A Little Light Reading ...

A little light reading has been necessitated by recent events.  Something along the lines of mortality rates in, Alzheimer’s or dementia patients, who suffer a fall and hip fracture.  I know, not real cheery or uplifting stuff.  Part of my role, however, as the family “shock jock” and general bearer of bad tidings, is to give periodic reality checks and updates.  To do this requires some supplemental reading and awareness of, not simply present circumstances but possible consequences and outcomes.

No one enjoys seeing their parents suffer and the after effects of a fall are no exception.  There are often multiple perspectives on an event, however.  In an emotional cloud, it may be hard to see beyond the initial tragedy.  Another look will often reveal a silver lining of sorts.  Without a precipitating event, inertia prevails and necessary actions are merely contemplated but never initiated. 

The best efforts of the players, though noble and honorable, are not always in everyones best interest.  There are times when it becomes imperative that we let go of our own, self image and need to “be” or “maintain” a certain persona.  It can be difficult to admit, that others may do a better job, caring for someone we love.  Not all of us come equipped with the necessary temperament and skill set, to care for those who suffer from dementia.  Love and loyalty, simply aren’t enough.

Those who suffer memory impairment, or some form of dementia, are often lumped into the classification of Alzheimer’s patients.  In the movies and on TV, these individuals often show awareness of what is happening to them as they drift in and out of their altering realties.  This gives family members the time and opportunity to ask their questions and say their goodbyes.  Our situation might have been easier had there been even the slightest recognition of the changes taking place.  If only life had imitated art in this case.

Looking back, that fall at the symphony was probably the starting point.  (People always ask, “When did you first notice?”)  Tests were taken and nothing found, so behavioral anomalies were written off as temporary and due to the trauma of the, trip and fall.  It took time before the delusions and hallucinations, developed to a point that they could no longer be ignored or attributed to being under the weather.

Even then the grasping of straws continued, in search of a quick fix or cure.  If only this behavior could be stopped or suppressed, then things might get better.  Perhaps it is a tumor or there was a stroke and it can be fixed.  When the victim issues stubborn and vehement denial, that anything is wrong, action of any sort becomes difficult.  Those who can read the writing on the wall or issue warnings are often dismissed or scorned.

Loyalty to ones partner, years of memories and deeply engrained patterns of interaction often block the path to recognition and acceptance.  Without these, the most basic steps cannot be taken.  One is left playing catch-up, as you are always a few steps behind the curve.  Perhaps better late than never, recent events have led to flurry of action.

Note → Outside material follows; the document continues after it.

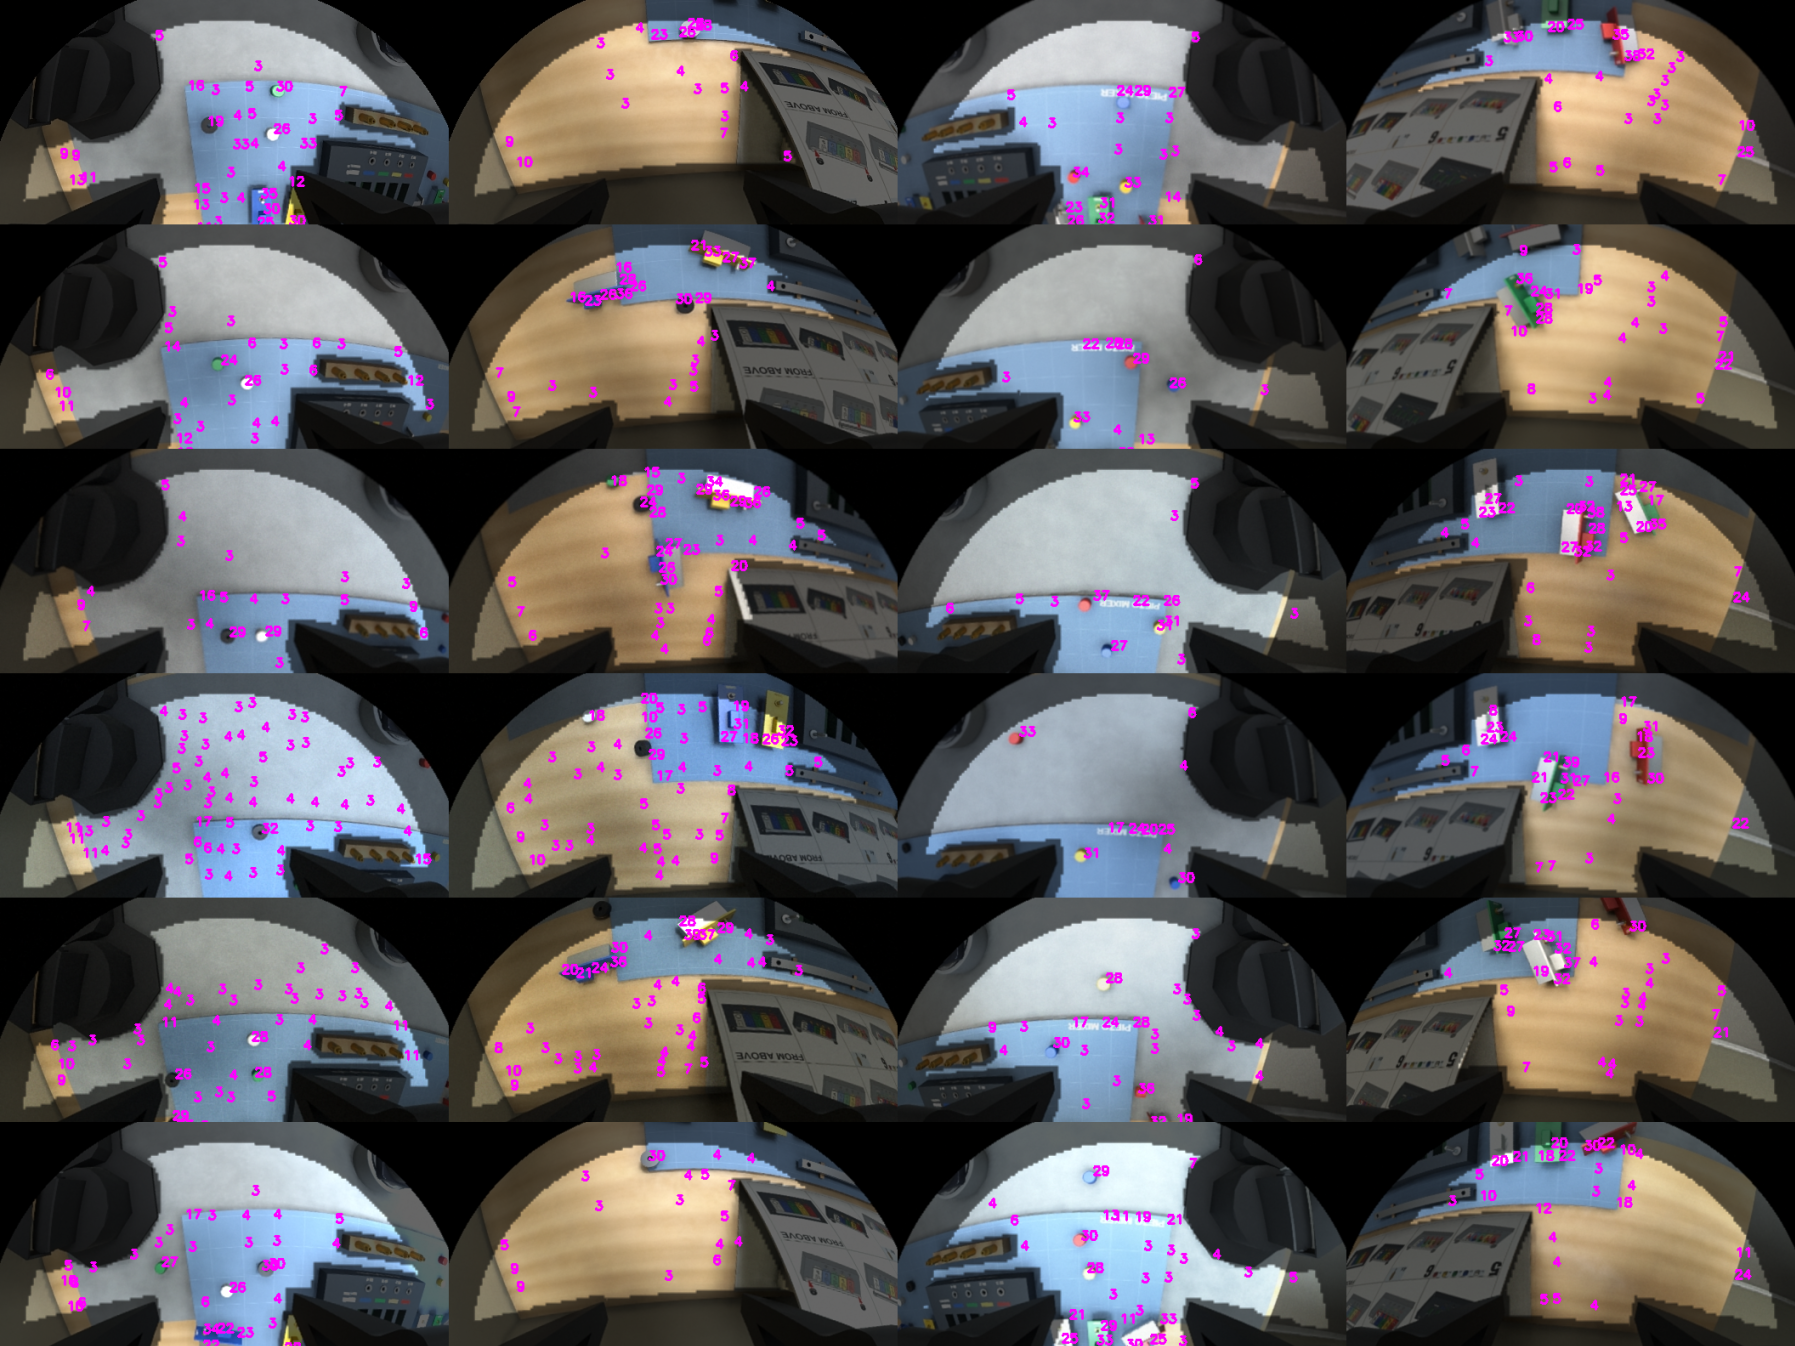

The main players have finally landed in their separate, yet appropriate accommodations, to be properly cared for.  Most family members are onboard and have a clearer view of the situation and what is necessary.  I sometimes wish I could be the optimist, reassuring everyone that everything will be okay.  Since optimism and denial are well represented, that leaves me holding the bag and sounding alarms. 

Oddly, being the furthest removed geographically, I find myself closest to the situation.  I am expected to be in charge, to the extent that I can be.  I dare say, that no one in our extended family would have a clue what is going on if not for my sometimes brash and forthright delivery of updates.  No two families are alike and it is futile to whine about why events or individuals are the way they are.  One merely prepares, to the best of ones abilities, hoping that they will be ready for what comes. 

Measured against optimism and denial, I cannot state emphatically, that my way is better.  Foolish or defiant, perhaps, but I want to see it coming.  I do not long for blissful ignorance.  I choose the painful truth.  To know both the ecstasy and the agony.   To know all that I am capable of knowing.  To feel each step in life’s relentless march toward death and miss nothing along the way.